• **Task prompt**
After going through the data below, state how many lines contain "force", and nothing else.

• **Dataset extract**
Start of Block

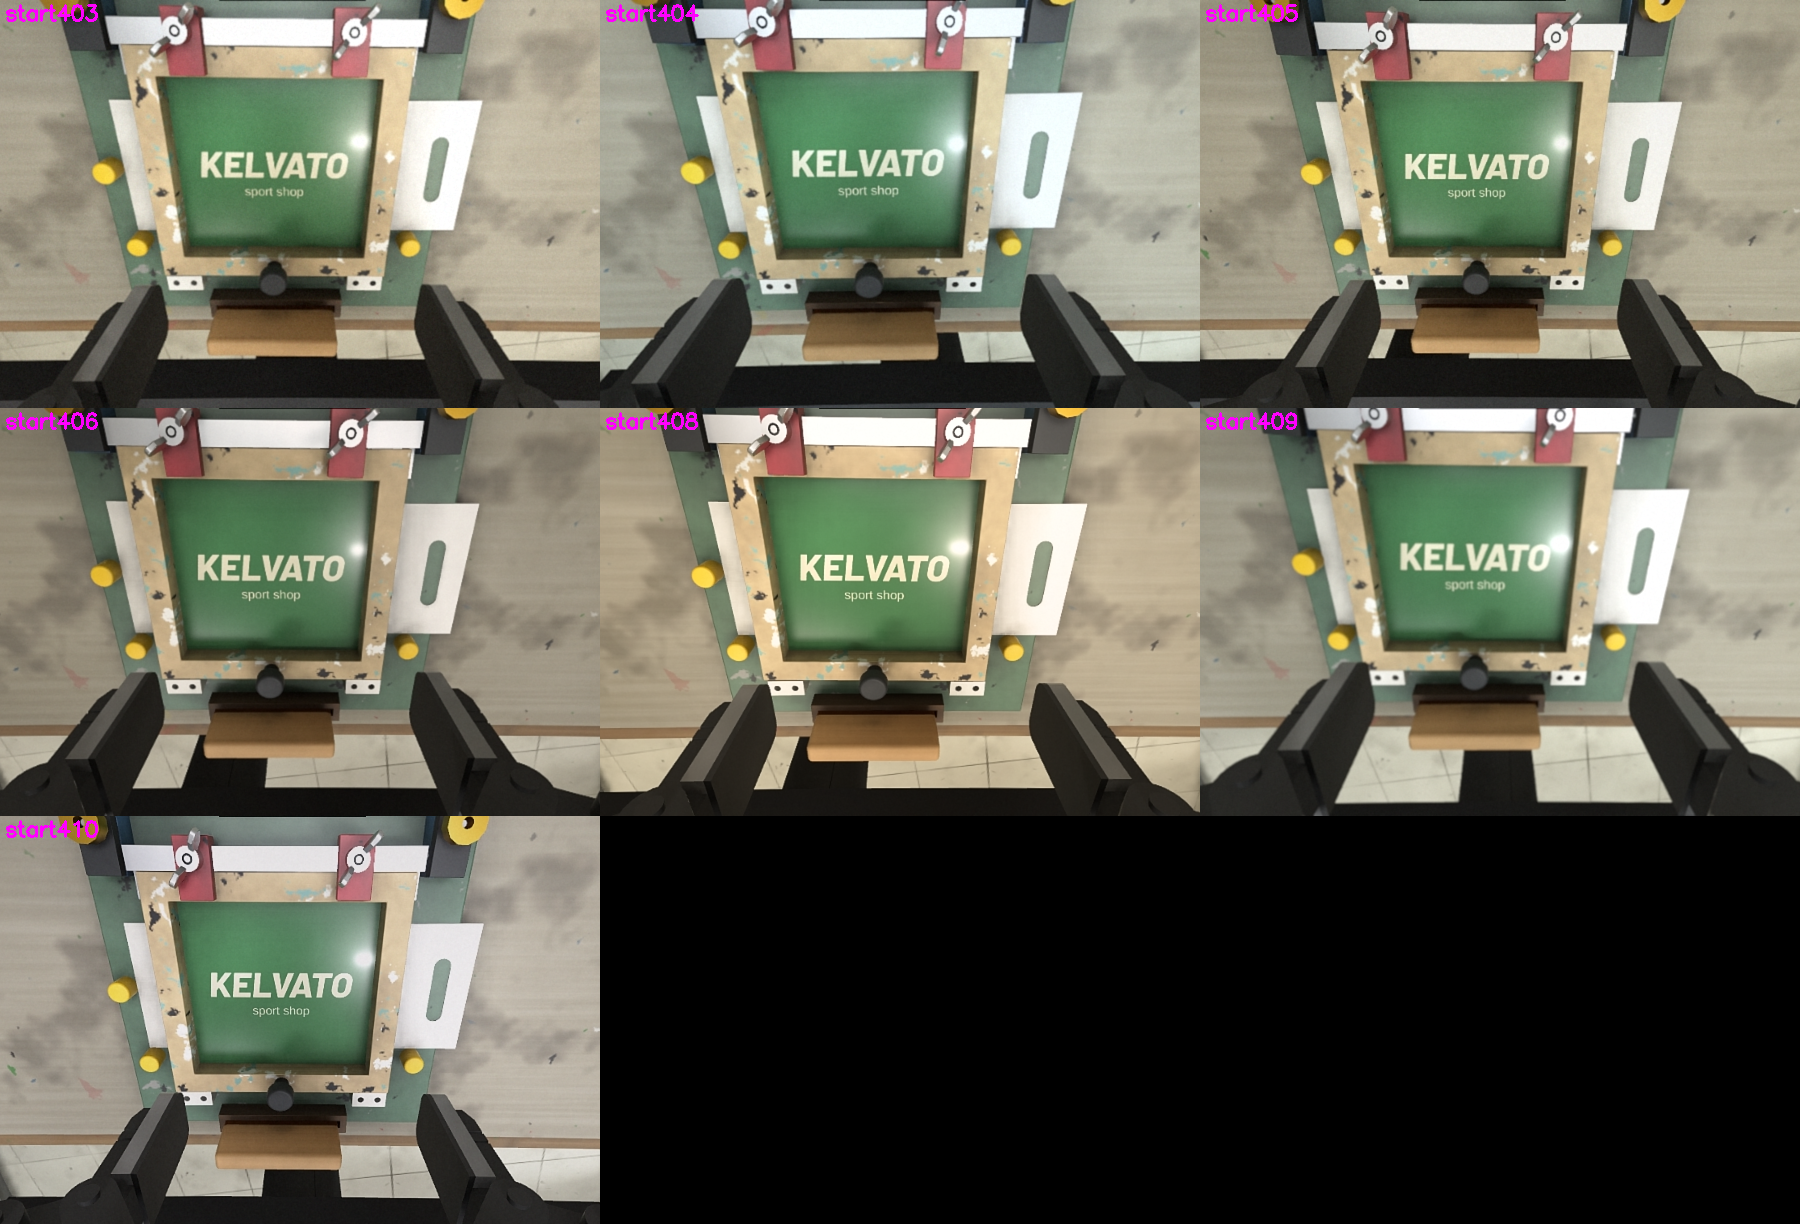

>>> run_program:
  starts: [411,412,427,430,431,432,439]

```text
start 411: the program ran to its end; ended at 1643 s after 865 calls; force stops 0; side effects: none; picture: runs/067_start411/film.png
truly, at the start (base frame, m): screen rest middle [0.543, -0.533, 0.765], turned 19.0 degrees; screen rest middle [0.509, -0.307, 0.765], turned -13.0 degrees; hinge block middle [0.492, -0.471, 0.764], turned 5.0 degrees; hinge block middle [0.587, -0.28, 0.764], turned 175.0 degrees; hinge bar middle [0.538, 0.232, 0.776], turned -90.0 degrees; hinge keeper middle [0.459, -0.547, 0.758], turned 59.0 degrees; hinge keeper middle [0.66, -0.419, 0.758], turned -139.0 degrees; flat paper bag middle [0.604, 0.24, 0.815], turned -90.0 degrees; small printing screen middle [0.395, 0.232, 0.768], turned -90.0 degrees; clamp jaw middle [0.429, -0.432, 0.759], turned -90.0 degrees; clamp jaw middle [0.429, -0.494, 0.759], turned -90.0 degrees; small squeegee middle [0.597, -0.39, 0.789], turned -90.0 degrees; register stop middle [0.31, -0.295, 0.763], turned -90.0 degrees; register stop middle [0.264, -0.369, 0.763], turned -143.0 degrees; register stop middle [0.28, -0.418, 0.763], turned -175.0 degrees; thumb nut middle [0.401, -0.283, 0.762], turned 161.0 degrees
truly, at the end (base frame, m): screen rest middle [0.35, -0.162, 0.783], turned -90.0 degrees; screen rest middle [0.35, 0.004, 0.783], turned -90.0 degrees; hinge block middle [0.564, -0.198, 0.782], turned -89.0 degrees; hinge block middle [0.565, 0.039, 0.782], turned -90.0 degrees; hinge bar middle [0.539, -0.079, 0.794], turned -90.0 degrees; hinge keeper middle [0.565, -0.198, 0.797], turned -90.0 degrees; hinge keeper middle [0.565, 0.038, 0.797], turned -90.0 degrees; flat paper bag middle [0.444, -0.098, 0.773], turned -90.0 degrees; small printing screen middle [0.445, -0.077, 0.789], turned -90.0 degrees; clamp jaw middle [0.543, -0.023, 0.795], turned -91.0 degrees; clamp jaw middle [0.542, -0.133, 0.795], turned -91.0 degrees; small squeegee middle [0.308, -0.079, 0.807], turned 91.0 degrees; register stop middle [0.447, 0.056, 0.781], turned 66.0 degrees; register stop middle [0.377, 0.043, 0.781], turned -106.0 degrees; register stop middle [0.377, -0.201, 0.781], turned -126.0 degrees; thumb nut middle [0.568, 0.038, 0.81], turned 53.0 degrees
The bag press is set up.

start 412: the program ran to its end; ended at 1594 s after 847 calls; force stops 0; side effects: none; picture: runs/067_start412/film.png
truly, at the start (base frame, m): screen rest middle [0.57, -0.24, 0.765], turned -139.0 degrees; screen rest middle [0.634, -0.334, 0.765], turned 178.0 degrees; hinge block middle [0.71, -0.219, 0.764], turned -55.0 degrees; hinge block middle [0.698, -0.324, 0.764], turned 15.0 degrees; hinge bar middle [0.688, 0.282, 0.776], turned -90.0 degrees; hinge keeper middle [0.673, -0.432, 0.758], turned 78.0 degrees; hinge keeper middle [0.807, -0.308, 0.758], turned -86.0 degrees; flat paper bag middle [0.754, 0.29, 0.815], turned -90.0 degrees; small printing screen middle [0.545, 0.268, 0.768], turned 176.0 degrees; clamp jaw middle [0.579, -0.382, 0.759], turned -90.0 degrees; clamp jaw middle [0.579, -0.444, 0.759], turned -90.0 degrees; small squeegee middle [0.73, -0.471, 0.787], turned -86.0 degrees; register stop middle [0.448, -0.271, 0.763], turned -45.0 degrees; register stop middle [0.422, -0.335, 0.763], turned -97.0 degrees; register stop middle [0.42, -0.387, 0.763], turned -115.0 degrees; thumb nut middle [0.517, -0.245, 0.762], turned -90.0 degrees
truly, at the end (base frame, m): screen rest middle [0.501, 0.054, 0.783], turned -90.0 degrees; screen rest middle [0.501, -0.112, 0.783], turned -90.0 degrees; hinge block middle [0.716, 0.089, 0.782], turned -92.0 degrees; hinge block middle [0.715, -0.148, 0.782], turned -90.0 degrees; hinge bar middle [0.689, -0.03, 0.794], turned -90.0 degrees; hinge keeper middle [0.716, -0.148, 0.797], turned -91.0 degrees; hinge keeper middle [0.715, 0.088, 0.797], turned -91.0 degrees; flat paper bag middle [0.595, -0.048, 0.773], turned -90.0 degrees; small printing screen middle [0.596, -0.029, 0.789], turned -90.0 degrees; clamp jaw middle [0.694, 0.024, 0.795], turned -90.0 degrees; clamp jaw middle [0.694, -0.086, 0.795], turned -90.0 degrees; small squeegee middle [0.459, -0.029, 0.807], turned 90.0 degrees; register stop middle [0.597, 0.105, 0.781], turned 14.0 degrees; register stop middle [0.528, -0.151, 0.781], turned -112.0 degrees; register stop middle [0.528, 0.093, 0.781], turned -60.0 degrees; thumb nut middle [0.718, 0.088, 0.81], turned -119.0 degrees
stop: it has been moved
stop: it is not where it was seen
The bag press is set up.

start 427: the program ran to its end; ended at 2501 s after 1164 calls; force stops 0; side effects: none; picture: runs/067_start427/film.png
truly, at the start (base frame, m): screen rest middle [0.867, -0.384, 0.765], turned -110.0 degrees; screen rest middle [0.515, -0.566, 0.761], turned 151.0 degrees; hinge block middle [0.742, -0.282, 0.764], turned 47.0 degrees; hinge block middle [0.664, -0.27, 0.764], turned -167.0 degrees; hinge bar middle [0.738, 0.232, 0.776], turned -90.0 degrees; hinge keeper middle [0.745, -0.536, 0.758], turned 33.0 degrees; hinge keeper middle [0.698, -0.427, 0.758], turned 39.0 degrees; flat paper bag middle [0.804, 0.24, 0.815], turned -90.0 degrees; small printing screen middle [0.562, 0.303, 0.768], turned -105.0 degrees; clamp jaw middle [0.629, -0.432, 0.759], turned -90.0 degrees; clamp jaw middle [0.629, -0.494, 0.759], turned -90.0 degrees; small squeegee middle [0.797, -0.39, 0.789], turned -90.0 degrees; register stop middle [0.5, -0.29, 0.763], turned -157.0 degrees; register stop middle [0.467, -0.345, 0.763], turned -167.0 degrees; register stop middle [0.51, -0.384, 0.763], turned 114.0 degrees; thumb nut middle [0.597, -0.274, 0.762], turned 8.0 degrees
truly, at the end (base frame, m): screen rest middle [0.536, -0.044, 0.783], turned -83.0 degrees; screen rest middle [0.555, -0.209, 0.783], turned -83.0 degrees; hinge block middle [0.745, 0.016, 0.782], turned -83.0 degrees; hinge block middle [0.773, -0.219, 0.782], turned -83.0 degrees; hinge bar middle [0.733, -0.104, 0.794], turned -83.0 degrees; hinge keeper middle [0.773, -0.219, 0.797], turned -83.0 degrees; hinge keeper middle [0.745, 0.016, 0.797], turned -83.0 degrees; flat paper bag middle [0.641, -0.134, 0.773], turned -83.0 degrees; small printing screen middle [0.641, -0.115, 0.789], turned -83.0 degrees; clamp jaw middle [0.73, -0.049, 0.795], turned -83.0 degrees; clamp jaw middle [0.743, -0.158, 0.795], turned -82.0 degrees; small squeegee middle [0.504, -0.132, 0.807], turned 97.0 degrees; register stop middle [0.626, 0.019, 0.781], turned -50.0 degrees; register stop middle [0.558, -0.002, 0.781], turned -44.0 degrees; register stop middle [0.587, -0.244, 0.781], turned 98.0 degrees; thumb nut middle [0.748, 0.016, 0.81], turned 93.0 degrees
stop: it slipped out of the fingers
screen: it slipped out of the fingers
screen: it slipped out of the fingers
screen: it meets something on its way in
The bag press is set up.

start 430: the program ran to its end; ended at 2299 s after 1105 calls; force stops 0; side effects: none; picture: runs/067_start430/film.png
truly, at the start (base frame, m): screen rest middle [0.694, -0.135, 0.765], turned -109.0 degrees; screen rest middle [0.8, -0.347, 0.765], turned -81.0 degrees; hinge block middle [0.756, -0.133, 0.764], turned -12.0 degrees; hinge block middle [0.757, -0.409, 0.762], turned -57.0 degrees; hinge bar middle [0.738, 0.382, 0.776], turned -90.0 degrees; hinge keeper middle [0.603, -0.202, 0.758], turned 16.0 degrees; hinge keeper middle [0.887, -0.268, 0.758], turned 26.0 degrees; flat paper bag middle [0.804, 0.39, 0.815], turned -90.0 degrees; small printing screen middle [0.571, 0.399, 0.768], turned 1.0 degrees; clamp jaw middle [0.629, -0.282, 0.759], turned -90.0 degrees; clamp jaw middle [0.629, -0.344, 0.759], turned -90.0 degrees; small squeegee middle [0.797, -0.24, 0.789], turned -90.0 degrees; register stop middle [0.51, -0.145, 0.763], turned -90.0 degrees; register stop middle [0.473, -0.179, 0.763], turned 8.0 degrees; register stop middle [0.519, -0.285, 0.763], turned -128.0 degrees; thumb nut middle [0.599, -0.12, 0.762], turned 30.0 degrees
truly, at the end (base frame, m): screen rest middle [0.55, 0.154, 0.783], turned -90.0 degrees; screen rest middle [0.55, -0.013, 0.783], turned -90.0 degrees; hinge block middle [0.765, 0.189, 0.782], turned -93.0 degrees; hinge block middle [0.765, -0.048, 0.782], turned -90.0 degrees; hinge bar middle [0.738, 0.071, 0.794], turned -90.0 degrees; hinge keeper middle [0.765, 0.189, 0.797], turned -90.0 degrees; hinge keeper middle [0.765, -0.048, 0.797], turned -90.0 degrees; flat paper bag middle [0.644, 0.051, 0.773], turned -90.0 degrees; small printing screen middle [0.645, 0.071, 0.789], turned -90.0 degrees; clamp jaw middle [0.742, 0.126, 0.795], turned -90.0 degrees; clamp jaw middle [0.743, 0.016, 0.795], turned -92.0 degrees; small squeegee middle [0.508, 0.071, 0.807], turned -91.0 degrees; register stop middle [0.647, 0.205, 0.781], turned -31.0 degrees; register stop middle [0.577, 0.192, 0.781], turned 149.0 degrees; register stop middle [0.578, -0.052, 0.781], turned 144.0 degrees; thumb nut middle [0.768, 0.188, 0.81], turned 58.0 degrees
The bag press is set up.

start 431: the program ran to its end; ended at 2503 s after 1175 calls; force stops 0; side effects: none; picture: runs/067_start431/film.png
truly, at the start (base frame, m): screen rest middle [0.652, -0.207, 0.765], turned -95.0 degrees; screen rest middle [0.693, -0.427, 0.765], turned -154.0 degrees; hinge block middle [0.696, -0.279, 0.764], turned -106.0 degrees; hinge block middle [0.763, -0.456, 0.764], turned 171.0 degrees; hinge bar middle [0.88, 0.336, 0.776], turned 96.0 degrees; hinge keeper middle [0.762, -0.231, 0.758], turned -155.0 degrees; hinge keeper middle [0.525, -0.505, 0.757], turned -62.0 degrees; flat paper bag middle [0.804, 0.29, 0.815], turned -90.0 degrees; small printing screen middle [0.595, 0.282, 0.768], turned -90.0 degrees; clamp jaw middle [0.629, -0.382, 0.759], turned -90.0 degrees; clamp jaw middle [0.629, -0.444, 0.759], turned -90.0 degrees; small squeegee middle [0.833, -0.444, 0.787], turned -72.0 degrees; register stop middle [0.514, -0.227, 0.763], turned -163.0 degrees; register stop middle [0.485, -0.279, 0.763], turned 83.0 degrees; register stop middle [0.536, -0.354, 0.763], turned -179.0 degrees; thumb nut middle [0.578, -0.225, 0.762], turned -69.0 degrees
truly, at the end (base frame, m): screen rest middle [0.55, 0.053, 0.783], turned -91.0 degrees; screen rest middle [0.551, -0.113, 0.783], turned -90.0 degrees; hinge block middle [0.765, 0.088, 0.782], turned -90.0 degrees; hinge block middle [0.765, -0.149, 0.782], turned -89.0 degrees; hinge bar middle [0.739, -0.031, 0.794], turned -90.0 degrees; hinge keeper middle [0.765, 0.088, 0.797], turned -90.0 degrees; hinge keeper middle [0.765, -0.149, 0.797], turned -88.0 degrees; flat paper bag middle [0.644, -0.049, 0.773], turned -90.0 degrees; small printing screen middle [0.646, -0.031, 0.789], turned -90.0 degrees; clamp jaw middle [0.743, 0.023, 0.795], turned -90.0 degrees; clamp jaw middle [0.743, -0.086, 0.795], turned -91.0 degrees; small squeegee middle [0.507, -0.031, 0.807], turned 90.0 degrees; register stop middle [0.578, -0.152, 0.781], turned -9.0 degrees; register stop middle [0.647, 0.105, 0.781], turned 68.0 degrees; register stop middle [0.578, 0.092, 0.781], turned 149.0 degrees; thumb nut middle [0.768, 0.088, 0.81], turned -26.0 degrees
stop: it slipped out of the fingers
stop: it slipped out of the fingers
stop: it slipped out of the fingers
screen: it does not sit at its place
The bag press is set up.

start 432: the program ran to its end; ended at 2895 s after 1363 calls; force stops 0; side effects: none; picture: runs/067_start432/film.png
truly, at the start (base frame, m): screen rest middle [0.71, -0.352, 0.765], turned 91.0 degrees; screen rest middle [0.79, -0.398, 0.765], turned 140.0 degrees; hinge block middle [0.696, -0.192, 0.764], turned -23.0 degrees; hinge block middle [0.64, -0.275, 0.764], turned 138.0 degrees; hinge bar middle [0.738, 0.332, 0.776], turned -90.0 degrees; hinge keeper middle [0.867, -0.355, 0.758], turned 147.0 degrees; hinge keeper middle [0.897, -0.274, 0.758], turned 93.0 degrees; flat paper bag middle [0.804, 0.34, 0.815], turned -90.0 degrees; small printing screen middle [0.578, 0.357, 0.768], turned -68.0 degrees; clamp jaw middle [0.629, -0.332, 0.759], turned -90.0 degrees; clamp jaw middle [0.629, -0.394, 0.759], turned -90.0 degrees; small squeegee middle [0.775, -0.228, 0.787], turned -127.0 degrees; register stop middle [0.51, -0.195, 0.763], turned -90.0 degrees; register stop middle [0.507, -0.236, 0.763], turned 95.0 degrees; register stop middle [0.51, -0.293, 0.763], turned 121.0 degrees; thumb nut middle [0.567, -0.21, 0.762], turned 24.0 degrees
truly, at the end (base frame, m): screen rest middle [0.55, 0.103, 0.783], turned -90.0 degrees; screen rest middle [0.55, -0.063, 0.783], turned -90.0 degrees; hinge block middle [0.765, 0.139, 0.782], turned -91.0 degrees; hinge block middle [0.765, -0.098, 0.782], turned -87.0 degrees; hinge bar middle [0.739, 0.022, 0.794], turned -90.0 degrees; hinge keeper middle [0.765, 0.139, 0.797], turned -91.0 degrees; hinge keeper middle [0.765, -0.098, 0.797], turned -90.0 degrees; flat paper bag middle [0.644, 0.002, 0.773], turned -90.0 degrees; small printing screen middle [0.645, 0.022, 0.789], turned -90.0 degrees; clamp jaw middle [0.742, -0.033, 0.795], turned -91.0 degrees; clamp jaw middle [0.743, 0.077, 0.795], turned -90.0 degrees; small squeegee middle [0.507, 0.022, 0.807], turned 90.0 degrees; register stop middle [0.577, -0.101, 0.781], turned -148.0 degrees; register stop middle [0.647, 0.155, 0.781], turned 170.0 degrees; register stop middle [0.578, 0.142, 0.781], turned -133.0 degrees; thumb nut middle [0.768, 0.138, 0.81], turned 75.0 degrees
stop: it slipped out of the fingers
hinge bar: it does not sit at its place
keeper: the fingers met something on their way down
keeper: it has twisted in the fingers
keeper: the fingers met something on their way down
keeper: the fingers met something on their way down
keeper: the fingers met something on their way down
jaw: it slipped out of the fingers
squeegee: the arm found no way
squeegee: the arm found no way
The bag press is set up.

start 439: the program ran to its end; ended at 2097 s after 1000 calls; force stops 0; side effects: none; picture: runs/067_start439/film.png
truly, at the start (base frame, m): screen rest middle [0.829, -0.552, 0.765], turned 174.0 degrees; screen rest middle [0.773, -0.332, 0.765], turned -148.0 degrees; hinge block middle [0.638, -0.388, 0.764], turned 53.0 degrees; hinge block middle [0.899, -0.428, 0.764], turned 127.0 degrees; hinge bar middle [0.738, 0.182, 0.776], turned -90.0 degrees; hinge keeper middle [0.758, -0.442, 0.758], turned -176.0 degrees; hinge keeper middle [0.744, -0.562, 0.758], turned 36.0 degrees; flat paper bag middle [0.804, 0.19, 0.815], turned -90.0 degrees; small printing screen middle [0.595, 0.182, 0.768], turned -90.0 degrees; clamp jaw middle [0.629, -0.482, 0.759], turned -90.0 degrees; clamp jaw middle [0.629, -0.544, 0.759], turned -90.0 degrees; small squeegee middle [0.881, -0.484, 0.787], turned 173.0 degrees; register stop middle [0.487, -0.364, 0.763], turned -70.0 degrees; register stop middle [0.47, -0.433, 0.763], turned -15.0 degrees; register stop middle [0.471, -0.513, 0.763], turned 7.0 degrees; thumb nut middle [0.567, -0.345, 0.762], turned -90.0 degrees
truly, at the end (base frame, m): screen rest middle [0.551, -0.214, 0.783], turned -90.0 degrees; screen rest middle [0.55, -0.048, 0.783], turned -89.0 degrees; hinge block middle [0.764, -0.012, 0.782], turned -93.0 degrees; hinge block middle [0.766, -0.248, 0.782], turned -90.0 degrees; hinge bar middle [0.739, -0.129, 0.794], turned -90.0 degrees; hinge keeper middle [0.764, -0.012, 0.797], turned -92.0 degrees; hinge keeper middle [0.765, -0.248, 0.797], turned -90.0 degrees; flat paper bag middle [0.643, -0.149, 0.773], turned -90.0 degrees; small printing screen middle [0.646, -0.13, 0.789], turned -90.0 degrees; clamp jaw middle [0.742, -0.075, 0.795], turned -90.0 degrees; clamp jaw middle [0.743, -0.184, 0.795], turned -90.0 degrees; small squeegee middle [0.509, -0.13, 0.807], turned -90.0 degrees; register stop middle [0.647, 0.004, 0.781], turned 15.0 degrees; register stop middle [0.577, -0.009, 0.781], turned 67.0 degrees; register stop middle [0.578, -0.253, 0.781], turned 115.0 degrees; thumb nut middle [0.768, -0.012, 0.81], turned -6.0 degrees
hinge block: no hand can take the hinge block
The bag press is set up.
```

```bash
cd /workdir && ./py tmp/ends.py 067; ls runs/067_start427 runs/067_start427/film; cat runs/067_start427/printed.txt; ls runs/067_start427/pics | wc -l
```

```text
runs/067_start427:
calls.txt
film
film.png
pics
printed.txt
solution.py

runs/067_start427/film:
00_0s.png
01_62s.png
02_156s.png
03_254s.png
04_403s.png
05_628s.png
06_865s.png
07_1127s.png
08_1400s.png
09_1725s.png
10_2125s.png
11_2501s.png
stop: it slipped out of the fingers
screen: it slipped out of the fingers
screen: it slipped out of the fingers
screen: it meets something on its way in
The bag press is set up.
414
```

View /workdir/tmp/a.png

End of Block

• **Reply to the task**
7